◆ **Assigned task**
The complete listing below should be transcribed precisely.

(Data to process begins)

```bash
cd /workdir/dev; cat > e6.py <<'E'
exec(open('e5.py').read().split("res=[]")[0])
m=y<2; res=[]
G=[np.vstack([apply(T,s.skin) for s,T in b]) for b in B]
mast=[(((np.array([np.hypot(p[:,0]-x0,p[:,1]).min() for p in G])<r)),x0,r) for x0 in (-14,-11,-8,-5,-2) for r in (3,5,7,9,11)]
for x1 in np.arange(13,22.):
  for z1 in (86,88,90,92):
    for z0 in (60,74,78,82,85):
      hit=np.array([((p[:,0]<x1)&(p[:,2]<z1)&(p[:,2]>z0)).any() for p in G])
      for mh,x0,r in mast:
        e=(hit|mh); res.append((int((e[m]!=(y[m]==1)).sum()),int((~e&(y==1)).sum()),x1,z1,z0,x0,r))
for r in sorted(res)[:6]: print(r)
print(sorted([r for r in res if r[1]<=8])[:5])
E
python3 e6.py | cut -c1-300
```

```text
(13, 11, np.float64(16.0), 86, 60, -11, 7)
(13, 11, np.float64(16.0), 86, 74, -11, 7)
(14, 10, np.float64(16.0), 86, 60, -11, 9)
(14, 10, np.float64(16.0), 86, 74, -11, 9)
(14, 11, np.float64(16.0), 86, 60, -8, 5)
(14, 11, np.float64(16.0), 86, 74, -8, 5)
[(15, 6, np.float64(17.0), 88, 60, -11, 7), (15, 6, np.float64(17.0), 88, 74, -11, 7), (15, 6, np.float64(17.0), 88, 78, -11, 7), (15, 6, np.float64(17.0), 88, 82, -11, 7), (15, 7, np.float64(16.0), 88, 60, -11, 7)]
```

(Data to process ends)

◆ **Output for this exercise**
```bash
cd /workdir/dev; cat > e6.py <<'E'
exec(open('e5.py').read().split("res=[]")[0])
m=y<2; res=[]
G=[np.vstack([apply(T,s.skin) for s,T in b]) for b in B]
mast=[(((np.array([np.hypot(p[:,0]-x0,p[:,1]).min() for p in G])<r)),x0,r) for x0 in (-14,-11,-8,-5,-2) for r in (3,5,7,9,11)]
for x1 in np.arange(13,22.):
  for z1 in (86,88,90,92):
    for z0 in (60,74,78,82,85):
      hit=np.array([((p[:,0]<x1)&(p[:,2]<z1)&(p[:,2]>z0)).any() for p in G])
      for mh,x0,r in mast:
        e=(hit|mh); res.append((int((e[m]!=(y[m]==1)).sum()),int((~e&(y==1)).sum()),x1,z1,z0,x0,r))
for r in sorted(res)[:6]: print(r)
print(sorted([r for r in res if r[1]<=8])[:5])
E
python3 e6.py | cut -c1-300
```

```text
(13, 11, np.float64(16.0), 86, 60, -11, 7)
(13, 11, np.float64(16.0), 86, 74, -11, 7)
(14, 10, np.float64(16.0), 86, 60, -11, 9)
(14, 10, np.float64(16.0), 86, 74, -11, 9)
(14, 11, np.float64(16.0), 86, 60, -8, 5)
(14, 11, np.float64(16.0), 86, 74, -8, 5)
[(15, 6, np.float64(17.0), 88, 60, -11, 7), (15, 6, np.float64(17.0), 88, 74, -11, 7), (15, 6, np.float64(17.0), 88, 78, -11, 7), (15, 6, np.float64(17.0), 88, 82, -11, 7), (15, 7, np.float64(16.0), 88, 60, -11, 7)]
```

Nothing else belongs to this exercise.